Ada Apa di Kereta Api Mataram?
"Nanti turun di depan, apa masuk kedalam parkiran?" Tanya supir grab yang ayah didi tumpangi, sambil memberi salam sopan saat ayah masuk kedalam kendaraannya.
"Tergantung situasi nya" jawabku, sekenanya, sambil merebahkan diri tubuhku yang gembul di jok belakang. "Bila kondisi lancar dan tidak hujan, cukup diturunkan di depan pintu gerbang saja" jawab ku menjelaskan.
"Baik pak" kata bang supir berkata sopan dengan bahasa Jawa logat Pantura.
Sepanjang perjalanan dari rumah ayah didi menuju stasiun kereta api Pasar Senen, sang supir grab bercerita banyak. Cerita tentang suka dukanya menjadi supir grab. Dari soal pendapatan, susahnya mencari pekerjaan hingga urusan pilkada. Sang supir terus bercerita, terutama urusan pilkada Jakarta yang konon dimenangkan oleh pasangan Pramono Anung dan Rano Karno.
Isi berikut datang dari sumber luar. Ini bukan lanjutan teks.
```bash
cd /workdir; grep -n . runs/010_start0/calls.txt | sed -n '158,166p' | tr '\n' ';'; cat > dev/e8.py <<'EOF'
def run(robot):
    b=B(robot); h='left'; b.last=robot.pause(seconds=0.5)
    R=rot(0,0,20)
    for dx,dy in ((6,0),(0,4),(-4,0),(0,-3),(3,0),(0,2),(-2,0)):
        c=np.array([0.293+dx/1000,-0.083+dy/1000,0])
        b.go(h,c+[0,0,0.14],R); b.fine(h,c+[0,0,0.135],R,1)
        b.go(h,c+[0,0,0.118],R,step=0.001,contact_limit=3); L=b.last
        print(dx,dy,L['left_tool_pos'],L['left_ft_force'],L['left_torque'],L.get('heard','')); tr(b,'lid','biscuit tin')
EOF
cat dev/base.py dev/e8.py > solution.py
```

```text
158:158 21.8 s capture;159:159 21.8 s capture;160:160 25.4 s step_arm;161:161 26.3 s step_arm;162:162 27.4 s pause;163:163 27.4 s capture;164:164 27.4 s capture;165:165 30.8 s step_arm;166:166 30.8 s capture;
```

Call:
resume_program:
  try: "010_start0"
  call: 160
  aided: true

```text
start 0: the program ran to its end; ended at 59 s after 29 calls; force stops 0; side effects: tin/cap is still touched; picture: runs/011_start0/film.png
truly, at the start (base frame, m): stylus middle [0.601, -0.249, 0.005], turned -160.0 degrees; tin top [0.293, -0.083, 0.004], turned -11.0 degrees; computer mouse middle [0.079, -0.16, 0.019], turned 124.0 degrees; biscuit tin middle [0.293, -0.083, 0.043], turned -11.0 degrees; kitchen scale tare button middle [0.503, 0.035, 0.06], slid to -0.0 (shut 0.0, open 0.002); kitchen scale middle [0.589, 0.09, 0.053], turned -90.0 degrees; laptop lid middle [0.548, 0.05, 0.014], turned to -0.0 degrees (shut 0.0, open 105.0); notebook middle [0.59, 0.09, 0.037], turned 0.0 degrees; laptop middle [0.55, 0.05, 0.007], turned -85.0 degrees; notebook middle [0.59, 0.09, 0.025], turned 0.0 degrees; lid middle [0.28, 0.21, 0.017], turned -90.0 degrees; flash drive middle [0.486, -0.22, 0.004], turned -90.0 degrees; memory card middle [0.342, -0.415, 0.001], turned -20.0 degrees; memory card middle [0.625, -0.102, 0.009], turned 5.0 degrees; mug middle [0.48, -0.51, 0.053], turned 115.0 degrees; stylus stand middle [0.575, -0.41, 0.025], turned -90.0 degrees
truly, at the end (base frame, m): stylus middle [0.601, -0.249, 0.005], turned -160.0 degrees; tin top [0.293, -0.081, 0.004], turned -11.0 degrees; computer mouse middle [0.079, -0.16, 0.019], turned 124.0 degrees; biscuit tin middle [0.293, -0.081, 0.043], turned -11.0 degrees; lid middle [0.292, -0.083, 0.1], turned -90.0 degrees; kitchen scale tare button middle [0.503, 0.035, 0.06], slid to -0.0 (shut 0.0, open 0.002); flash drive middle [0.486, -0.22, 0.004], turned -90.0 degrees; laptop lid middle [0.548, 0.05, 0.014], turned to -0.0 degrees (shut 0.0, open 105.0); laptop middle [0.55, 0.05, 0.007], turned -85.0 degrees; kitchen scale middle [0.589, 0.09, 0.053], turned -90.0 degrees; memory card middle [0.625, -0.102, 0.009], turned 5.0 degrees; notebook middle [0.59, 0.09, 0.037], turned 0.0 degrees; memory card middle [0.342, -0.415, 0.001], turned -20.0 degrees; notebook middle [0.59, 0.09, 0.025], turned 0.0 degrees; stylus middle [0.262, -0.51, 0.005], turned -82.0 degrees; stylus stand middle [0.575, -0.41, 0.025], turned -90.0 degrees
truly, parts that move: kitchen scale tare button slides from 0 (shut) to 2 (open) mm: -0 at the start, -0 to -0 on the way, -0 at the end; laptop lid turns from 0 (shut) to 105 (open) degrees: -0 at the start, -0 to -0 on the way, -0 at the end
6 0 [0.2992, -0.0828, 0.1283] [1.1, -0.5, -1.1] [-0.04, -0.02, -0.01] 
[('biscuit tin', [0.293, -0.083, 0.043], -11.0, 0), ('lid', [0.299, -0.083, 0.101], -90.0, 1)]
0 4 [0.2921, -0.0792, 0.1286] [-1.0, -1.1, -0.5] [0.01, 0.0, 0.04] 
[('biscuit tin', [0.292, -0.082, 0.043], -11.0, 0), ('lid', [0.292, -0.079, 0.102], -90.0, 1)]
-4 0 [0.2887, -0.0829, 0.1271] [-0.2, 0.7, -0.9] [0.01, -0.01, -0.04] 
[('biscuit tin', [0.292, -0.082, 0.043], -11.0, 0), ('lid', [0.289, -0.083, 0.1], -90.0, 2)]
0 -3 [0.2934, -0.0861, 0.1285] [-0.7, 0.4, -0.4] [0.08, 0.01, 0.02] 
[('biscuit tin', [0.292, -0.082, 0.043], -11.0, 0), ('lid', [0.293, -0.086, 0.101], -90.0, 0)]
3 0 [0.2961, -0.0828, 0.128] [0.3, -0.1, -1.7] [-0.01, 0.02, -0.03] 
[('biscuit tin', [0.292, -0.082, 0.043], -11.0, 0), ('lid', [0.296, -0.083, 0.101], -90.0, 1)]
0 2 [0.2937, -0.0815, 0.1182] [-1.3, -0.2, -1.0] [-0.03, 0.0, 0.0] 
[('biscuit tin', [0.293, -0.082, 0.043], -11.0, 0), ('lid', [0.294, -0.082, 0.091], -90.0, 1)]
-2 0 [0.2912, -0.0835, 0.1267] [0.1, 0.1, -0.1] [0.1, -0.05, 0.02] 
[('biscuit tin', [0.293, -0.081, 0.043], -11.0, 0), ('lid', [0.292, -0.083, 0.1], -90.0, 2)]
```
Rupanya sang supir salah satu pengagum bang Doel dalam sinetron berseri Si Doel anak Betawi.
Tanpa terasa karena asyiknya ngobrol dengan sang supir, perjalanan dari Rawamangun ke Pasar Senen hanya ditempuh kurang dari setengah jam, sangat lancar malam ini, biasanya kalau pagi ditempuh bisa satu jam lebih.
Ternyata sang supir mengantarkan ayah didi hingga pelataran parkir dan kendaraan berhenti persis di depan pintu masuk gedung stasiun Pasar Senen. Saat keluar dari kendaraan ayah didi kemudian melangkah jalan masuk ke teras stasiun ,waktu menunjukkan pukul 21.30, hal ini terlihat dari jam dinding yang terpasang persis di atas pintu masuk.
Sejenak ayah didi memutar pandangan untuk mencari gerai tempat cetak tiket, maklum tiket kereta masih dalam bentuk sofcopy. Diantara keramaian orang yang sebagian penumpang kereta , terlihat ada beberapa orang berdiri sedang antri di gerai alat mesin cetak.
Tanpa dikomando ayah didi langsung masuk barisan antrian untuk ikut melakukan cetak tiket kereta melalui aplikasi. Cukup ketik kode pemesanan yang tertera di boarding pass, kemudian pilih print, keluar satu lembar kertas tikek kereta api.